Chronik Zwettl Bezirk Zwettl

Vor 100 Jahren: Hinweis an Landwirte und Waldbesitzer in Zwettl zur Vermeidung von Fehleinsätzen

Ein Amtsblatt der Bezirkshauptmannschaft Zwettl aus dem Jahr 1926 empfahl, geplante Feld- und Waldverbrennungen vorab den örtlichen Feuerwehrkommanden zu melden, um unnötige Ausfahrten und wiederholte Fehlalarme zu vermeiden.

Vor 100 Jahren: Hinweis an Landwirte und Waldbesitzer in Zwettl zur Vermeidung von Fehleinsätzen
©Illustration KI Sophie Steiner / steirerblatt.at

Hinweis aus dem Amtsblatt von 1926

Im Amtsblatt der Bezirkshauptmannschaft Zwettl vor 100 Jahren wurde die Bevölkerung, vor allem Landwirte und Waldbesitzer, gebeten, geplante Feld- und Waldverbrennungen den zuständigen Feuerwehrkommanden in der Umgebung anzukündigen. Ziel war es, unnötige Einsätze und damit verbundene Kosten sowie Alarmmüdigkeit bei Freiwilligen Feuerwehren zu verhindern.
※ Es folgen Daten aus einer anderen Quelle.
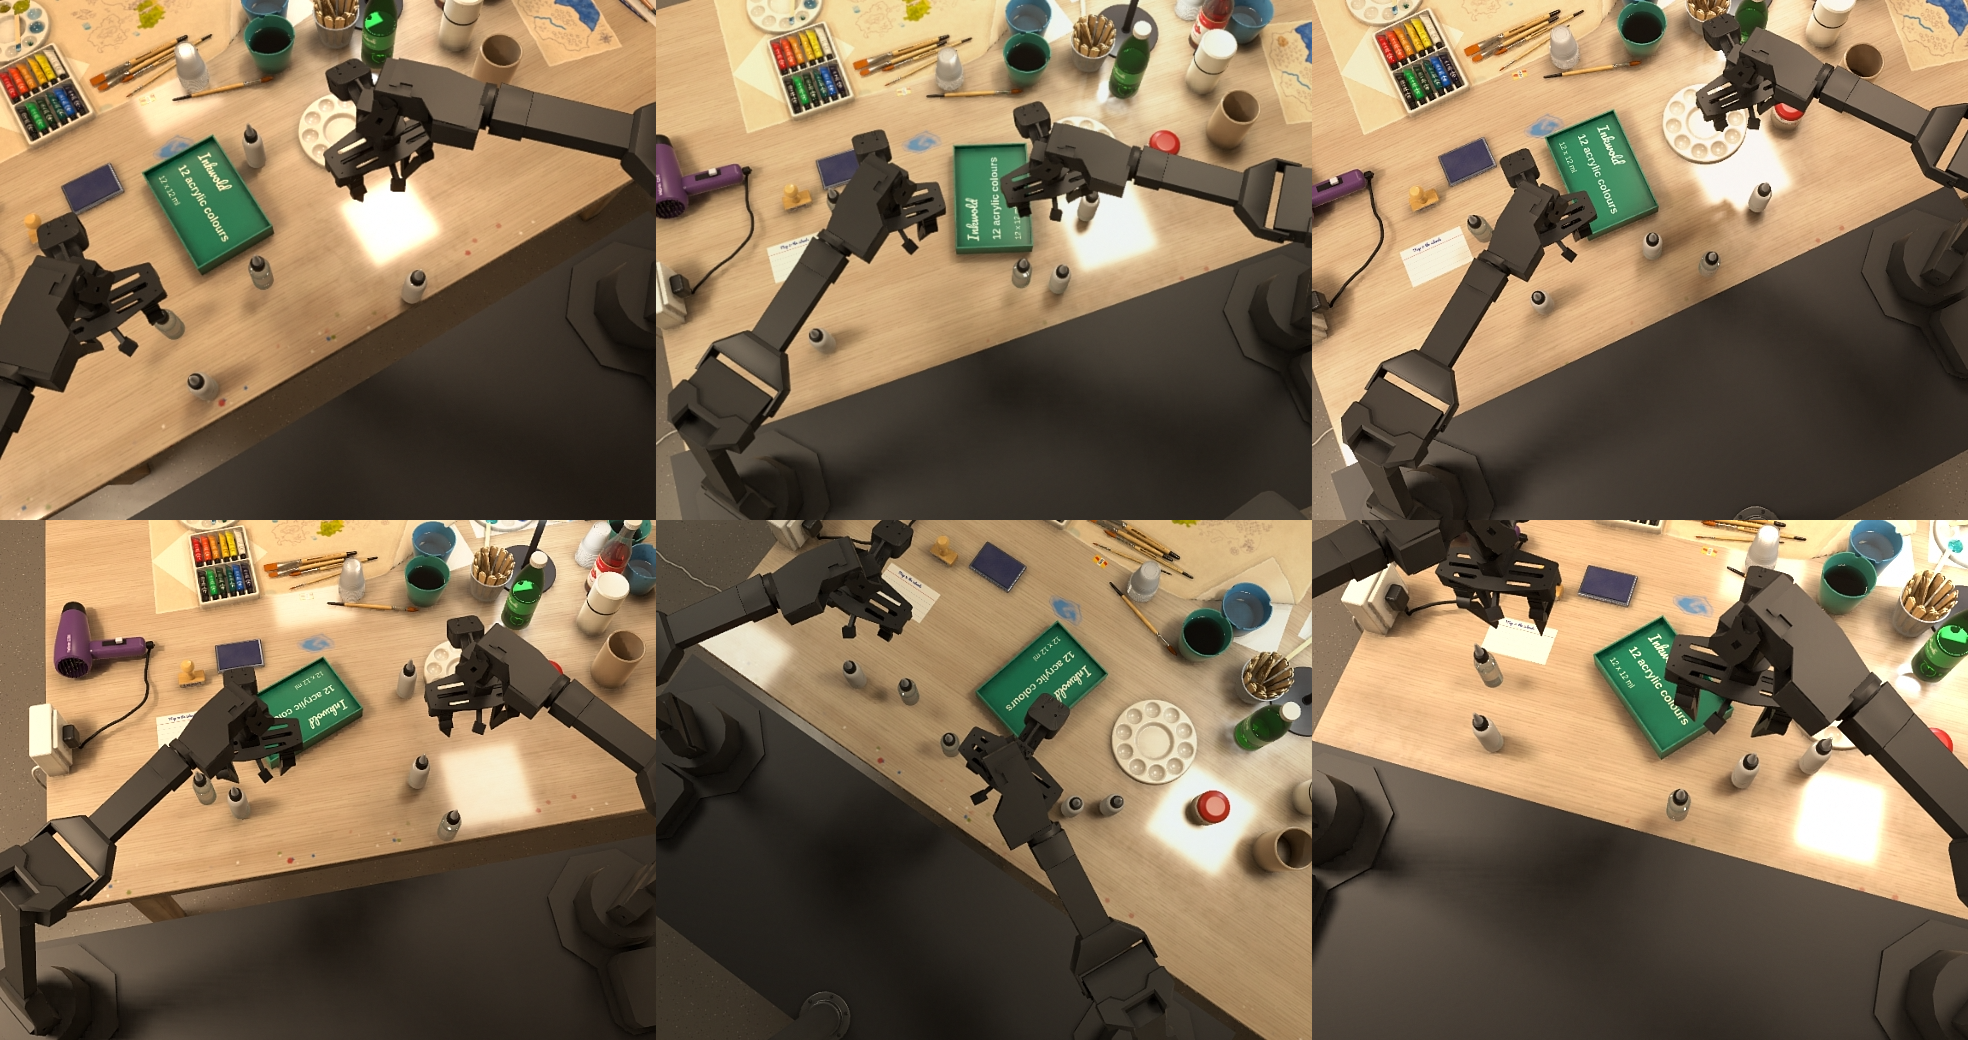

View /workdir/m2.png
Hintergrund und Begründung

Das Amtsblatt erläuterte, dass es in der letzten Zeit wiederholt zu Ausfahrten gekommen sei, die sich als unnütz erwiesen, weil nicht von einem Schadenfeuer, sondern von landwirtschaftlichen Abfällen, Unkrautverbrennungen oder verfallenen Waldprodukten die Rede war. Als Folge solcher Fehlalarme drohte laut damaliger Mitteilung die Gefahr, dass eine Feuerwehr bei wiederholten, zwecklosen Alarmierungen im Ernstfall nicht mehr ausrückt.

"Vermeidung einer zwecklosen Alarmierung der Feuerwehr"

Die Aufforderung zielte darauf ab, Täuschungen durch auffallende Rauchentwicklung zu vermeiden und Einsatzkräfte zu entlasten. Die Forderung nach Vorankündigung entsprach einer pragmatischen Maßnahme, um Ressourcen zu schonen und die Einsatzbereitschaft im Bezirk zu erhalten.

Konkrete Hinweise für die Bevölkerung

  • Geplante Feld- oder Waldverbrennungen sollten vorab den örtlichen Feuerwehrkommanden mitgeteilt werden.
  • Die Meldung galt insbesondere, wenn mit starker Rauchentwicklung zu rechnen war, die von Dritten leicht als Schadenfeuer interpretiert werden könnte.
  • Das Anliegen richtete sich an Landwirte und Waldbesitzer, die regelmäßig Restholz oder abgängige Waldprodukte verbrennen.

Die Mitteilung im Amtsblatt verweist darauf, dass solche Hinweise nicht nur Kosten sparen, sondern auch die Effektivität der Freiwilligen Feuerwehren sichern sollen. Diese Erwägungen sind im Bezirk Zwettl weiterhin von Bedeutung, weil Freiwilligenorganisationen auch heute auf die Zurückhaltung und Kooperation der Bevölkerung angewiesen sind.

Kurzüberblick in Zahlen und Daten

QuelleDatum
Amtsblatt der Bezirkshauptmannschaft ZwettlDonnerstag, 1. Juli 1926

Die Veröffentlichung ist Teil einer Serie mit weiteren Einträgen aus dem Amtsblatt des Jahres 1926, die lokale Verwaltungsinformationen und Hinweise an die Bevölkerung zusammenstellten.